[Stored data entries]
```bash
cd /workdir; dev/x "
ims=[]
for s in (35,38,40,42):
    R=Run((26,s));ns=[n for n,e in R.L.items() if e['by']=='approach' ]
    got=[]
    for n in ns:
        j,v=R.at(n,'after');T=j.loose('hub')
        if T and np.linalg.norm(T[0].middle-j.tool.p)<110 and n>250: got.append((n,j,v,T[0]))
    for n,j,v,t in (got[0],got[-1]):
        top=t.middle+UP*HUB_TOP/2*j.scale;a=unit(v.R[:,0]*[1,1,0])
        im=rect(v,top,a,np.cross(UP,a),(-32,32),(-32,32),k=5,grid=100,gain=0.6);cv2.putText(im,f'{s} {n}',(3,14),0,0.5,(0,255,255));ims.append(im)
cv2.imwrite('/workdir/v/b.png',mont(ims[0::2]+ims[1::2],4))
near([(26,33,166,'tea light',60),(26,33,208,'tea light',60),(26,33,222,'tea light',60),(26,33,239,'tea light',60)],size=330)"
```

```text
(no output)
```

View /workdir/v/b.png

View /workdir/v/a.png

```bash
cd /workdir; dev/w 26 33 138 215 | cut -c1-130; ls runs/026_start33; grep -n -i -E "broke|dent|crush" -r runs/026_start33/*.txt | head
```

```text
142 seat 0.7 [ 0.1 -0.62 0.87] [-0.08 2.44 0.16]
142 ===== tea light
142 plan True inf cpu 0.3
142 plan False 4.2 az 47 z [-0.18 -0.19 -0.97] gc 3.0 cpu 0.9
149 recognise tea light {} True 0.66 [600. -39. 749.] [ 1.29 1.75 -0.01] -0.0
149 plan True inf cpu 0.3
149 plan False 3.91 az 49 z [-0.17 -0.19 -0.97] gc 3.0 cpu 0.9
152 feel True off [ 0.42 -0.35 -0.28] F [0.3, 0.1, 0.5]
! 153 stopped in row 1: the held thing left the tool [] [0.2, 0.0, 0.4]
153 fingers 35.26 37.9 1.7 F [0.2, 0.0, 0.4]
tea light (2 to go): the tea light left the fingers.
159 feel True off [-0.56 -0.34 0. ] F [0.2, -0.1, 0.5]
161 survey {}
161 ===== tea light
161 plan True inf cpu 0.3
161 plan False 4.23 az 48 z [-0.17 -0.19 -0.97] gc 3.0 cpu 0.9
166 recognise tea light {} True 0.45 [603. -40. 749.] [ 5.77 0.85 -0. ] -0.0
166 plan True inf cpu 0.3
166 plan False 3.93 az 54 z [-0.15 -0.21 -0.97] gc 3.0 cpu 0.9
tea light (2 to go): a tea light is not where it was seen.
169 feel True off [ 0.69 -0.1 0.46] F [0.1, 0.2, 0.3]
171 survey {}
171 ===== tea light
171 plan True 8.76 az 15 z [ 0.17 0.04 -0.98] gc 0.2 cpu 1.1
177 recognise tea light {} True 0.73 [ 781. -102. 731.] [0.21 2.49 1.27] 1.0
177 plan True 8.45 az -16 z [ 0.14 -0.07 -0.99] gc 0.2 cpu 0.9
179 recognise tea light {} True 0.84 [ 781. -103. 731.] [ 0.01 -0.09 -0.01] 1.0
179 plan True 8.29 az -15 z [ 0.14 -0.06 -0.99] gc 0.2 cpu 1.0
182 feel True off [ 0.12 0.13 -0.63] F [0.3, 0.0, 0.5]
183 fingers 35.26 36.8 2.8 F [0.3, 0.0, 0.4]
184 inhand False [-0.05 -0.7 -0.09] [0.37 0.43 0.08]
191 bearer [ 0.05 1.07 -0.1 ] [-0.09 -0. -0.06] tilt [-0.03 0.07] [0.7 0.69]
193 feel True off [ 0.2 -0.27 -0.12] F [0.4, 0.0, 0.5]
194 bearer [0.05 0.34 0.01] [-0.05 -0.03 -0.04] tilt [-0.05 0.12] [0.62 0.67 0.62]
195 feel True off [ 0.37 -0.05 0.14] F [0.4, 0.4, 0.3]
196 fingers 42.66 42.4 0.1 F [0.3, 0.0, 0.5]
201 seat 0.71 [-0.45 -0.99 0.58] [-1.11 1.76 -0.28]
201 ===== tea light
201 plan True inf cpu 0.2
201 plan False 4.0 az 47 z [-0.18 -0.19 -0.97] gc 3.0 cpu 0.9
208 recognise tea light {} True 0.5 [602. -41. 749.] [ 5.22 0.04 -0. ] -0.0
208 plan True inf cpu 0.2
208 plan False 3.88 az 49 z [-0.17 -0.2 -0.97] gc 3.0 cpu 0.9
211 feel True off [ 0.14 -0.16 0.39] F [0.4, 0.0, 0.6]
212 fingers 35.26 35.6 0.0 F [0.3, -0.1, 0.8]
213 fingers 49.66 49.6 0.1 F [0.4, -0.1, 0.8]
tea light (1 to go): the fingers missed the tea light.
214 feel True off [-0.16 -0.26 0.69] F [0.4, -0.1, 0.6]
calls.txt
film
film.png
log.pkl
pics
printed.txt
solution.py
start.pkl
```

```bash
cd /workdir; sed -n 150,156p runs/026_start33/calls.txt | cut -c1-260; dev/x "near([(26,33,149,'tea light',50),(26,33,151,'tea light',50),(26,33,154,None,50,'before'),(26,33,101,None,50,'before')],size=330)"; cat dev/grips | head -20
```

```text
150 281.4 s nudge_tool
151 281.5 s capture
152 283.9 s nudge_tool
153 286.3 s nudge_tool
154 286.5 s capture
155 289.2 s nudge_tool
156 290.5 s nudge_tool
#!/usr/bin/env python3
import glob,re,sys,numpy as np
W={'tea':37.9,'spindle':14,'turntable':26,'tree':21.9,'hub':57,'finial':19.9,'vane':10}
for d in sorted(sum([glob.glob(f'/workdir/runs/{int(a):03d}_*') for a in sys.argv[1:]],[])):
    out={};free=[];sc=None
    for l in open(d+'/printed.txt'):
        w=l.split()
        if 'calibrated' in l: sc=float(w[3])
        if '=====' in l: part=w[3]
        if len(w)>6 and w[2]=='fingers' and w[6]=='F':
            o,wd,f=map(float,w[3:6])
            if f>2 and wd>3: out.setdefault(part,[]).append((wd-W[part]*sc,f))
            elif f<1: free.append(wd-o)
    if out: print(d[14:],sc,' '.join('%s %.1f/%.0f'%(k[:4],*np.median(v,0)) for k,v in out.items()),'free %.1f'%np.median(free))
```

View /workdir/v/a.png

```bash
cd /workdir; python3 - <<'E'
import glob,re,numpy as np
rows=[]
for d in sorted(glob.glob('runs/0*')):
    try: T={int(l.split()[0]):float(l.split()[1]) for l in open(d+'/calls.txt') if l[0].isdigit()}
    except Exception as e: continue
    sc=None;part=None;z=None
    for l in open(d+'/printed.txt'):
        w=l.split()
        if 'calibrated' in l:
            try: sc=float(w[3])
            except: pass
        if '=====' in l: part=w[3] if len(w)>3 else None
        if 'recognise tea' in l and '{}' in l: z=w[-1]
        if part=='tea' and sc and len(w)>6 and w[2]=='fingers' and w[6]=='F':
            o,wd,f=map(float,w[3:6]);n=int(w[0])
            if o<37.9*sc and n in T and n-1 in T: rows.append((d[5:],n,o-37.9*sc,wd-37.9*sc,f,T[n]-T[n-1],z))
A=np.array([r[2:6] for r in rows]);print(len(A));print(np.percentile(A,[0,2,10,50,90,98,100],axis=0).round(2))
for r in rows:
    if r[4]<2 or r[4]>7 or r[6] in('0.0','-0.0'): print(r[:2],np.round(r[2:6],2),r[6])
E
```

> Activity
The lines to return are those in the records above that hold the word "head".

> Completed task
cd /workdir; dev/w 26 33 138 215 | cut -c1-130; ls runs/026_start33; grep -n -i -E "broke|dent|crush" -r runs/026_start33/*.txt | head
cd /workdir; sed -n 150,156p runs/026_start33/calls.txt | cut -c1-260; dev/x "near([(26,33,149,'tea light',50),(26,33,151,'tea light',50),(26,33,154,None,50,'before'),(26,33,101,None,50,'before')],size=330)"; cat dev/grips | head -20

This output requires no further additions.